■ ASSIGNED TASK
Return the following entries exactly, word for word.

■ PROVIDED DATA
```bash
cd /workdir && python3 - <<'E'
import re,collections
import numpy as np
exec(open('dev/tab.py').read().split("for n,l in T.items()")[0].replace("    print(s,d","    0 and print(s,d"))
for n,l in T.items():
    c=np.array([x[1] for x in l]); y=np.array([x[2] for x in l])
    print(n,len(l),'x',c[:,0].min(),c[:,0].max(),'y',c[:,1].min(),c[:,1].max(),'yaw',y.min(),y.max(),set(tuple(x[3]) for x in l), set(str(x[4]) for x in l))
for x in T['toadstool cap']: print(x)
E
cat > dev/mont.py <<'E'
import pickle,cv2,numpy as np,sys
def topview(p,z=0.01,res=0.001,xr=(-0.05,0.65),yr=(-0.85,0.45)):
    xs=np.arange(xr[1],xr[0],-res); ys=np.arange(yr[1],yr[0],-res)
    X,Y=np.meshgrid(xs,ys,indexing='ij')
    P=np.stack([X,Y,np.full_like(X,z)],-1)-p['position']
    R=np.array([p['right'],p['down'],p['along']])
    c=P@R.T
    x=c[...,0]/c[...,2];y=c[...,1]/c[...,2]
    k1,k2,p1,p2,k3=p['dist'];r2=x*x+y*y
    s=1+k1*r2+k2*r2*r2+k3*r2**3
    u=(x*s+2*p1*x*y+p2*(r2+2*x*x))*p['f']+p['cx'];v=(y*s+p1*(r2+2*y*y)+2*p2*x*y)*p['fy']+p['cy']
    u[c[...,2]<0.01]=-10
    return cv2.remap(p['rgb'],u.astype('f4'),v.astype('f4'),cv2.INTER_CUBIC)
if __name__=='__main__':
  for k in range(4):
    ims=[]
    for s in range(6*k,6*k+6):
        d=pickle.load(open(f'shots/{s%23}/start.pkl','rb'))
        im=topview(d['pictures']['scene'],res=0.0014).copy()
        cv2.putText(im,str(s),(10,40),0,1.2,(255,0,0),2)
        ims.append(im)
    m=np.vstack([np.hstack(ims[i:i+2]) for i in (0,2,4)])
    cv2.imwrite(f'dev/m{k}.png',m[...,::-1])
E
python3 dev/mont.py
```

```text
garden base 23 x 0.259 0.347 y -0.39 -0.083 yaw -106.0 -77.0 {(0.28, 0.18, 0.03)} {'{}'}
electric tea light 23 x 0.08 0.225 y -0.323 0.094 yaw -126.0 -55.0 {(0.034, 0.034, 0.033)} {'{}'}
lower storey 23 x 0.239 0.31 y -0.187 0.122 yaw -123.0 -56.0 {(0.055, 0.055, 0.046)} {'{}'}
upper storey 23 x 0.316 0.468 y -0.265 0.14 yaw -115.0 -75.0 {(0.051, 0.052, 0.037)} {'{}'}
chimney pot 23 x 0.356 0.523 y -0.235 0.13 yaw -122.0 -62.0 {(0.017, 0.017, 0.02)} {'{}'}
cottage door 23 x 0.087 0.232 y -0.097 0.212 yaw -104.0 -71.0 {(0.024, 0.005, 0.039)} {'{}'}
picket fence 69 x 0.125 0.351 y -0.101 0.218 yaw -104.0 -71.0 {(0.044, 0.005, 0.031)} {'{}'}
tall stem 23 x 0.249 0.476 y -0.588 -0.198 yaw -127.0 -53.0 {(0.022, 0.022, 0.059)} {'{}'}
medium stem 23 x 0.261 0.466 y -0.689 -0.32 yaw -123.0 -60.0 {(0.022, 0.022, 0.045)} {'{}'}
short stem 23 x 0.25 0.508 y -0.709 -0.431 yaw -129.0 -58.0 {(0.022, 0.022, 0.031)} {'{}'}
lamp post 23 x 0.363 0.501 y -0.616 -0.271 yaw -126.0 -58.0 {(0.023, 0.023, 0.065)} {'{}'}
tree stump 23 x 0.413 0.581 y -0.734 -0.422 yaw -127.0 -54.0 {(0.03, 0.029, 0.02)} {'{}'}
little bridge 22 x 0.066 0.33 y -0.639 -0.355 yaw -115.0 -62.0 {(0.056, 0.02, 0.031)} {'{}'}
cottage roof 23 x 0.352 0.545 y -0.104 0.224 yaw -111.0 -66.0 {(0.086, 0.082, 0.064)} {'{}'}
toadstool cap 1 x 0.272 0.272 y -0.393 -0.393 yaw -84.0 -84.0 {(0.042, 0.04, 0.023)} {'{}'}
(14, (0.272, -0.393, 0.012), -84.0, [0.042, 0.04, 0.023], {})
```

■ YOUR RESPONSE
```bash
cd /workdir && python3 - <<'E'
import re,collections
import numpy as np
exec(open('dev/tab.py').read().split("for n,l in T.items()")[0].replace("    print(s,d","    0 and print(s,d"))
for n,l in T.items():
    c=np.array([x[1] for x in l]); y=np.array([x[2] for x in l])
    print(n,len(l),'x',c[:,0].min(),c[:,0].max(),'y',c[:,1].min(),c[:,1].max(),'yaw',y.min(),y.max(),set(tuple(x[3]) for x in l), set(str(x[4]) for x in l))
for x in T['toadstool cap']: print(x)
E
cat > dev/mont.py <<'E'
import pickle,cv2,numpy as np,sys
def topview(p,z=0.01,res=0.001,xr=(-0.05,0.65),yr=(-0.85,0.45)):
    xs=np.arange(xr[1],xr[0],-res); ys=np.arange(yr[1],yr[0],-res)
    X,Y=np.meshgrid(xs,ys,indexing='ij')
    P=np.stack([X,Y,np.full_like(X,z)],-1)-p['position']
    R=np.array([p['right'],p['down'],p['along']])
    c=P@R.T
    x=c[...,0]/c[...,2];y=c[...,1]/c[...,2]
    k1,k2,p1,p2,k3=p['dist'];r2=x*x+y*y
    s=1+k1*r2+k2*r2*r2+k3*r2**3
    u=(x*s+2*p1*x*y+p2*(r2+2*x*x))*p['f']+p['cx'];v=(y*s+p1*(r2+2*y*y)+2*p2*x*y)*p['fy']+p['cy']
    u[c[...,2]<0.01]=-10
    return cv2.remap(p['rgb'],u.astype('f4'),v.astype('f4'),cv2.INTER_CUBIC)
if __name__=='__main__':
  for k in range(4):
    ims=[]
    for s in range(6*k,6*k+6):
        d=pickle.load(open(f'shots/{s%23}/start.pkl','rb'))
        im=topview(d['pictures']['scene'],res=0.0014).copy()
        cv2.putText(im,str(s),(10,40),0,1.2,(255,0,0),2)
        ims.append(im)
    m=np.vstack([np.hstack(ims[i:i+2]) for i in (0,2,4)])
    cv2.imwrite(f'dev/m{k}.png',m[...,::-1])
E
python3 dev/mont.py
```

```text
garden base 23 x 0.259 0.347 y -0.39 -0.083 yaw -106.0 -77.0 {(0.28, 0.18, 0.03)} {'{}'}
electric tea light 23 x 0.08 0.225 y -0.323 0.094 yaw -126.0 -55.0 {(0.034, 0.034, 0.033)} {'{}'}
lower storey 23 x 0.239 0.31 y -0.187 0.122 yaw -123.0 -56.0 {(0.055, 0.055, 0.046)} {'{}'}
upper storey 23 x 0.316 0.468 y -0.265 0.14 yaw -115.0 -75.0 {(0.051, 0.052, 0.037)} {'{}'}
chimney pot 23 x 0.356 0.523 y -0.235 0.13 yaw -122.0 -62.0 {(0.017, 0.017, 0.02)} {'{}'}
cottage door 23 x 0.087 0.232 y -0.097 0.212 yaw -104.0 -71.0 {(0.024, 0.005, 0.039)} {'{}'}
picket fence 69 x 0.125 0.351 y -0.101 0.218 yaw -104.0 -71.0 {(0.044, 0.005, 0.031)} {'{}'}
tall stem 23 x 0.249 0.476 y -0.588 -0.198 yaw -127.0 -53.0 {(0.022, 0.022, 0.059)} {'{}'}
medium stem 23 x 0.261 0.466 y -0.689 -0.32 yaw -123.0 -60.0 {(0.022, 0.022, 0.045)} {'{}'}
short stem 23 x 0.25 0.508 y -0.709 -0.431 yaw -129.0 -58.0 {(0.022, 0.022, 0.031)} {'{}'}
lamp post 23 x 0.363 0.501 y -0.616 -0.271 yaw -126.0 -58.0 {(0.023, 0.023, 0.065)} {'{}'}
tree stump 23 x 0.413 0.581 y -0.734 -0.422 yaw -127.0 -54.0 {(0.03, 0.029, 0.02)} {'{}'}
little bridge 22 x 0.066 0.33 y -0.639 -0.355 yaw -115.0 -62.0 {(0.056, 0.02, 0.031)} {'{}'}
cottage roof 23 x 0.352 0.545 y -0.104 0.224 yaw -111.0 -66.0 {(0.086, 0.082, 0.064)} {'{}'}
toadstool cap 1 x 0.272 0.272 y -0.393 -0.393 yaw -84.0 -84.0 {(0.042, 0.04, 0.023)} {'{}'}
(14, (0.272, -0.393, 0.012), -84.0, [0.042, 0.04, 0.023], {})
```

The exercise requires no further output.